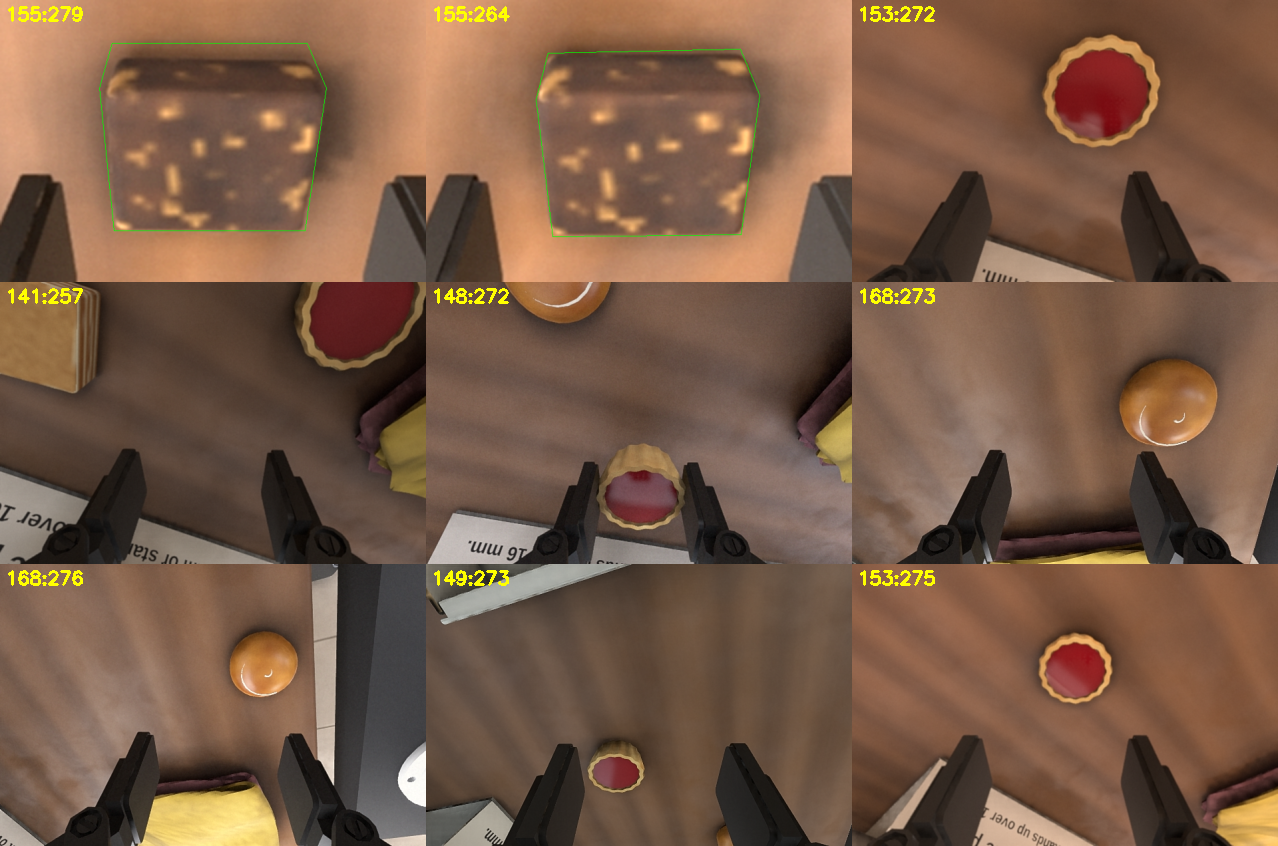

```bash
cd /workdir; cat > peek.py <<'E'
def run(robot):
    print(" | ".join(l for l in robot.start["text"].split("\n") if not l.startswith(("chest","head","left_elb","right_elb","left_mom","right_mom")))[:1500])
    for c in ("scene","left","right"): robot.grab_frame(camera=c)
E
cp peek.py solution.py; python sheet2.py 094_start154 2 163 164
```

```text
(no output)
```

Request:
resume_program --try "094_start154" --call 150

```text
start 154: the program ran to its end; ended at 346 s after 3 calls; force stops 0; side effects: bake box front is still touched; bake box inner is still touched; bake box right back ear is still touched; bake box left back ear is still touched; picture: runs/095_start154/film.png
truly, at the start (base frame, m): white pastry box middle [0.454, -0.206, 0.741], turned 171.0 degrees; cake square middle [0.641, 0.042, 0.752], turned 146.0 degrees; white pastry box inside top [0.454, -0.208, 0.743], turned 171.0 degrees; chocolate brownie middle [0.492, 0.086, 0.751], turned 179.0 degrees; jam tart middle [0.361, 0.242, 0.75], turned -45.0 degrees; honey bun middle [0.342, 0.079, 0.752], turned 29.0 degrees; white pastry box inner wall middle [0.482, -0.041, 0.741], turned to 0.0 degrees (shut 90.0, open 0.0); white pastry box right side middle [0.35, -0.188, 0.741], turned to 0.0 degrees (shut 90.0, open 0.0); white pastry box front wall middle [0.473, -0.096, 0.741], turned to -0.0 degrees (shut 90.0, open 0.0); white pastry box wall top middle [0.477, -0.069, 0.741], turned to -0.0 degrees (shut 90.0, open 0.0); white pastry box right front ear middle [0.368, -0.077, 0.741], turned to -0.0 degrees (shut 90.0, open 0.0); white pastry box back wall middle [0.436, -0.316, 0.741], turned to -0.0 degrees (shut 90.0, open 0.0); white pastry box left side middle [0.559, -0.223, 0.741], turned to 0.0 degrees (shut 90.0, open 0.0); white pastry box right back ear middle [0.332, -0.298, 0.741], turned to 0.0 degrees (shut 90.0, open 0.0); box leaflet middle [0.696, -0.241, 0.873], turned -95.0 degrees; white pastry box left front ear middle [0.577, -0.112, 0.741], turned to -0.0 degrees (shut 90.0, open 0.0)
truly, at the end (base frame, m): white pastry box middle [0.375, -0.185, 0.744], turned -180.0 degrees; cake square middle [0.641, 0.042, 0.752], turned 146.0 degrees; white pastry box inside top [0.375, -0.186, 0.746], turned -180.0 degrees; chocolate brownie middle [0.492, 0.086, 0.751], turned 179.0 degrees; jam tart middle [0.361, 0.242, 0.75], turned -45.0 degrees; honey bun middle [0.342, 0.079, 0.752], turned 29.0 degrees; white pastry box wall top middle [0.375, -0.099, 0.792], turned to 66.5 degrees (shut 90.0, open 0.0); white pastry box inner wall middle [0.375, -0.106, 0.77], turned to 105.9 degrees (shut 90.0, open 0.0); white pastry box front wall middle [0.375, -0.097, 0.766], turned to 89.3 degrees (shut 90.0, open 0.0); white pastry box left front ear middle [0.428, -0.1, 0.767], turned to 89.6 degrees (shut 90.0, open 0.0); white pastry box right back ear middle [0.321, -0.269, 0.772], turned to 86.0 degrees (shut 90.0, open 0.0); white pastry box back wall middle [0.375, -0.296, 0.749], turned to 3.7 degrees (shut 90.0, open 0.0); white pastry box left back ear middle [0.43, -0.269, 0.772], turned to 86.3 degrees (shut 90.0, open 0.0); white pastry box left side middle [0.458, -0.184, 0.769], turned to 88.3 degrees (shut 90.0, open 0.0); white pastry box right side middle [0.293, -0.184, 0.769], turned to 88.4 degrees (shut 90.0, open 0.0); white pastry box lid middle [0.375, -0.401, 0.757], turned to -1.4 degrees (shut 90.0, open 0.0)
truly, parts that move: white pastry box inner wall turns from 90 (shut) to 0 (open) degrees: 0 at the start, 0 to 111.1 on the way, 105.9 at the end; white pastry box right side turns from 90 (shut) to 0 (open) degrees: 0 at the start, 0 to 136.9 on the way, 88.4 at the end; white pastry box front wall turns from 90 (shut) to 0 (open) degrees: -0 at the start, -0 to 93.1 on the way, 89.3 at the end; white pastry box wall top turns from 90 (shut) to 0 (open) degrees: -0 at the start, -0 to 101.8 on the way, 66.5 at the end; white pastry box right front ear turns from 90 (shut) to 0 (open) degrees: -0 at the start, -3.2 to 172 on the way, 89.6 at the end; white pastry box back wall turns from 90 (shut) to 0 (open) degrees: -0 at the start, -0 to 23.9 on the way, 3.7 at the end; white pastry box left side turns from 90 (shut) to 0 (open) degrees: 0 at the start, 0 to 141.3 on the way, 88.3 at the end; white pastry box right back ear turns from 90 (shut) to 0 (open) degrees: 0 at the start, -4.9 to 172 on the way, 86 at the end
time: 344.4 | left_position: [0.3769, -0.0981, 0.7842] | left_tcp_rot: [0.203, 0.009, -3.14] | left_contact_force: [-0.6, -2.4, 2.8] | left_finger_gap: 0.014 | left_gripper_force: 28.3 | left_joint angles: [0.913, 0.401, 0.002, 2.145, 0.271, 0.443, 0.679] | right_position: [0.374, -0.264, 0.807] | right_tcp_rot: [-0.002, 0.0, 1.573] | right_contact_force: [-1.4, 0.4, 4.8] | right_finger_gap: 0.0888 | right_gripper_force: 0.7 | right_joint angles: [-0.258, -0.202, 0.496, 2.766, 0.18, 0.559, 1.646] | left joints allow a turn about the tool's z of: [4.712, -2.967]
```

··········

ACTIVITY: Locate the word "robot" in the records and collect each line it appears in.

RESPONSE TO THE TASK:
def run(robot):
    print(" | ".join(l for l in robot.start["text"].split("\n") if not l.startswith(("chest","head","left_elb","right_elb","left_mom","right_mom")))[:1500])
    for c in ("scene","left","right"): robot.grab_frame(camera=c)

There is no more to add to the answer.